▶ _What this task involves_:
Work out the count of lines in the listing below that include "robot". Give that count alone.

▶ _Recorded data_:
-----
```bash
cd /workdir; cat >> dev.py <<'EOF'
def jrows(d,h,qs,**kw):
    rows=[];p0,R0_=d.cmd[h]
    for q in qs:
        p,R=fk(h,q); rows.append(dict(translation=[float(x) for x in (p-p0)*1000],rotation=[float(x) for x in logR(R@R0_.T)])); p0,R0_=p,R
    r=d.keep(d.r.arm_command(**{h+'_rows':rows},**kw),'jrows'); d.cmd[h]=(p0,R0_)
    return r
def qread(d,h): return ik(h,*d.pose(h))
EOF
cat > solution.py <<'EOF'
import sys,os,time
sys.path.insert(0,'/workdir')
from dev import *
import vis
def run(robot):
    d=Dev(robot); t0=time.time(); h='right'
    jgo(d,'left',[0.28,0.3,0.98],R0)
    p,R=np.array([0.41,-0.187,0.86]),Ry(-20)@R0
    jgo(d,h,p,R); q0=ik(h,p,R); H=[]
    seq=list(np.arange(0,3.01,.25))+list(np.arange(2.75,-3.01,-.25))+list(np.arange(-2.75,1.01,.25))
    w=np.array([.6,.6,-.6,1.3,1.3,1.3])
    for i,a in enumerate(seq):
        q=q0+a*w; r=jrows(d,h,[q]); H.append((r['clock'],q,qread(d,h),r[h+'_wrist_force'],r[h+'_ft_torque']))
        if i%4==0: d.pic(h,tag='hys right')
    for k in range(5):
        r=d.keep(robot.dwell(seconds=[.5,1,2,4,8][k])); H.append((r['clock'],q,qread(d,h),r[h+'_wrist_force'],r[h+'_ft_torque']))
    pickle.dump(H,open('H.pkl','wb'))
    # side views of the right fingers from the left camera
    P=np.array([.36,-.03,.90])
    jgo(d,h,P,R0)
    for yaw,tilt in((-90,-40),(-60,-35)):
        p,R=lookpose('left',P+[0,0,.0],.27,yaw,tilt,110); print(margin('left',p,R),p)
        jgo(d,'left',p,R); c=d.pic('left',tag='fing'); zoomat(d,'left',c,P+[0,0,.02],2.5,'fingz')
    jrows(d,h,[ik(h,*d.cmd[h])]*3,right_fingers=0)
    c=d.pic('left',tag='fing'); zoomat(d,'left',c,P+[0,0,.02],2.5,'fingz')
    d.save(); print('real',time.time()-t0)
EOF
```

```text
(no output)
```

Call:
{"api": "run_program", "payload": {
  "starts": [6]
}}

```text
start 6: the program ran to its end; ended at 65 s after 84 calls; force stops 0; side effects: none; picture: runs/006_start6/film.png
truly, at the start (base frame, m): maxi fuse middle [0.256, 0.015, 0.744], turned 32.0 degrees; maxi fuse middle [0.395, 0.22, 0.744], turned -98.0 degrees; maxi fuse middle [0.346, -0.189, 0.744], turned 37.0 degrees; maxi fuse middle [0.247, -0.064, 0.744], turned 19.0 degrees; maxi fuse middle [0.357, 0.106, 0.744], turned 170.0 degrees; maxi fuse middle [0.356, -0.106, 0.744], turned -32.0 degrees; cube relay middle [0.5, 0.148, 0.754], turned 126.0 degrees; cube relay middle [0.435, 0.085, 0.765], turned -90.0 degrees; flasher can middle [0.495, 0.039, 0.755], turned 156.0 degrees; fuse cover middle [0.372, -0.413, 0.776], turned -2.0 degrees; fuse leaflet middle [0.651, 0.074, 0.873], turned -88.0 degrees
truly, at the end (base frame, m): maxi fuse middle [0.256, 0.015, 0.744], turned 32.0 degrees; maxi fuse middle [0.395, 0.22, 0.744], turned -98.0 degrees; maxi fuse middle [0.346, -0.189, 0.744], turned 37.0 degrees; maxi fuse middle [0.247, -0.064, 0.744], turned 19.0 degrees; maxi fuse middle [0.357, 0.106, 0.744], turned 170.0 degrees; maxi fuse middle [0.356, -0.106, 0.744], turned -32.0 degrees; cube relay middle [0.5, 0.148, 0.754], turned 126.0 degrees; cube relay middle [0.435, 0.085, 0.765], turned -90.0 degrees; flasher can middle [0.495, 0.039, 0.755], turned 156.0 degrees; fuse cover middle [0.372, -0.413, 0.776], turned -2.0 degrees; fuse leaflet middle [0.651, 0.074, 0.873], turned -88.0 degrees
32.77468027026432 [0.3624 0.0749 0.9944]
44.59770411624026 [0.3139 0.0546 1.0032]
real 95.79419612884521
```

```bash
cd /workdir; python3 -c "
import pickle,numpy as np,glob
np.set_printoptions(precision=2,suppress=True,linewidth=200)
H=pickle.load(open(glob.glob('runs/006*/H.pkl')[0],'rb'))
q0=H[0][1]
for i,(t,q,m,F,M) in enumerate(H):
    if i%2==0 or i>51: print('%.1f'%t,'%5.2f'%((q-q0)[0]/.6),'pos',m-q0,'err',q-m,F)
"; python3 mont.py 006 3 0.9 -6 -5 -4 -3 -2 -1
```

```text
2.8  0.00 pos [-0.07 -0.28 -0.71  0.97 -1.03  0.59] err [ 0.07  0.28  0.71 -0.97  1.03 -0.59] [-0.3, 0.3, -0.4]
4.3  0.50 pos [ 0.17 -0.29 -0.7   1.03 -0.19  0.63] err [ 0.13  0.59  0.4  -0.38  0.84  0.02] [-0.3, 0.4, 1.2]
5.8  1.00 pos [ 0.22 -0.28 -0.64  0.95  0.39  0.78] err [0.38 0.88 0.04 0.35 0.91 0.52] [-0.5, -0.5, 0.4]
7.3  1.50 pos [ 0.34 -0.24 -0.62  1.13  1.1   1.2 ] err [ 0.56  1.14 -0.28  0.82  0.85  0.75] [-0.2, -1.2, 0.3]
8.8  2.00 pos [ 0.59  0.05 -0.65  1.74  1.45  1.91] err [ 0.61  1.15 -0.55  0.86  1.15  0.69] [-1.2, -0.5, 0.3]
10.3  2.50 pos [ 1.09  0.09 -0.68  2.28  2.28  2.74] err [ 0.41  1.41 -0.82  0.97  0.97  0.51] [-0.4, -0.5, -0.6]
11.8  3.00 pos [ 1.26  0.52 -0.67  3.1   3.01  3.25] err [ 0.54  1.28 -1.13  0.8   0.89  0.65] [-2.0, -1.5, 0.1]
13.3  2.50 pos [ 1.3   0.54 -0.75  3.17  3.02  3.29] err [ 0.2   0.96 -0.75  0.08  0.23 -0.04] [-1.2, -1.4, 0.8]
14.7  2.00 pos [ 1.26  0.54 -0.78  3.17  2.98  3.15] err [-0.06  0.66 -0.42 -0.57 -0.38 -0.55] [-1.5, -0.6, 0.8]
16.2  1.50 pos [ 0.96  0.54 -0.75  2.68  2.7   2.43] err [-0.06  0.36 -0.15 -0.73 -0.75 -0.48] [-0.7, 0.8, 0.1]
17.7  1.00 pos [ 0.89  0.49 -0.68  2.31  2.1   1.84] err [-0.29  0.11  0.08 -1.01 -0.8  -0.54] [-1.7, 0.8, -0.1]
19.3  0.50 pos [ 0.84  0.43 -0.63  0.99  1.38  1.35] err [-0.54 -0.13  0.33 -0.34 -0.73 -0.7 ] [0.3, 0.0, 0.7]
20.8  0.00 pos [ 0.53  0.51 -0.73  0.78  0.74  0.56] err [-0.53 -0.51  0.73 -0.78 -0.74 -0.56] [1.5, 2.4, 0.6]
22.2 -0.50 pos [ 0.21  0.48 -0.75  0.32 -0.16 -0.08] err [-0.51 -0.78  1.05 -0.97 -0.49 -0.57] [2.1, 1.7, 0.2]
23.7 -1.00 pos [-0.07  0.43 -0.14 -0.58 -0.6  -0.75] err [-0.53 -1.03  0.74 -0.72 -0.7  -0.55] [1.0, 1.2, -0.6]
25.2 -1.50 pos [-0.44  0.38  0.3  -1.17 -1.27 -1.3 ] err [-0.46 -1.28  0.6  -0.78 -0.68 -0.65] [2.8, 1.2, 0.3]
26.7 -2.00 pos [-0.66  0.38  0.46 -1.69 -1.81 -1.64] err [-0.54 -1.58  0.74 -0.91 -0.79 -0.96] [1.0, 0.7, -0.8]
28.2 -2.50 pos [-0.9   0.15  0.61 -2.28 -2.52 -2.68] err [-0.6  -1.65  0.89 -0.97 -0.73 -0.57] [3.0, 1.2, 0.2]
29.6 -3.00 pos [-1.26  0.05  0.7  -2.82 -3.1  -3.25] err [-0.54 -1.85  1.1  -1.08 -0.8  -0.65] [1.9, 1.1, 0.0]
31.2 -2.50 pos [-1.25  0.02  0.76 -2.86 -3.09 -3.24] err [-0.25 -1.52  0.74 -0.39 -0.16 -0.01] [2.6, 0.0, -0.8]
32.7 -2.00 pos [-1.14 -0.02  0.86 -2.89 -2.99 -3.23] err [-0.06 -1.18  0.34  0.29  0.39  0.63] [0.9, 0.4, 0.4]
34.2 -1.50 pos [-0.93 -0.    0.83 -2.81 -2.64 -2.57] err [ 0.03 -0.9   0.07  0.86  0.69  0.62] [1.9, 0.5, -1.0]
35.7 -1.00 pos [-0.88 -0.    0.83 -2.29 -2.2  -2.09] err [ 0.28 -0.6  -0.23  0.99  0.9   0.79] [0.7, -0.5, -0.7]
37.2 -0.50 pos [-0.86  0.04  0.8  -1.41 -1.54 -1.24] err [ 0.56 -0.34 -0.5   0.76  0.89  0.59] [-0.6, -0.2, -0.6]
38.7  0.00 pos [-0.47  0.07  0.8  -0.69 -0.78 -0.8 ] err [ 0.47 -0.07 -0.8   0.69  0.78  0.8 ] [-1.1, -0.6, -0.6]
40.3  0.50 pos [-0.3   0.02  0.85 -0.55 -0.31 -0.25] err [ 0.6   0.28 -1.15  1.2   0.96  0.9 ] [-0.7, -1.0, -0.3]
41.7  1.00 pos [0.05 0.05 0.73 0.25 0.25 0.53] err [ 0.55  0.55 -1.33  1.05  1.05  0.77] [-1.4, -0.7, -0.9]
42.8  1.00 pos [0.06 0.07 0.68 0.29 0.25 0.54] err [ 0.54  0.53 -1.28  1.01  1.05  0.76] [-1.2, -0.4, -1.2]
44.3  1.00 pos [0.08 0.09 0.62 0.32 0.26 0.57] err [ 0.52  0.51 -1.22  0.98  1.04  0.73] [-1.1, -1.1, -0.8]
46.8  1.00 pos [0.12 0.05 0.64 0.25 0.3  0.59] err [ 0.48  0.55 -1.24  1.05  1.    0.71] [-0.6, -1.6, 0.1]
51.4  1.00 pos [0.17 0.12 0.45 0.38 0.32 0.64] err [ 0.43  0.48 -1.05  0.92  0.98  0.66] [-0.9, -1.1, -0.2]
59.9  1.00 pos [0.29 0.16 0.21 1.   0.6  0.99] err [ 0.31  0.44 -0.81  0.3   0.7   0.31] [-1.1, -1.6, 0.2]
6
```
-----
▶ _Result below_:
3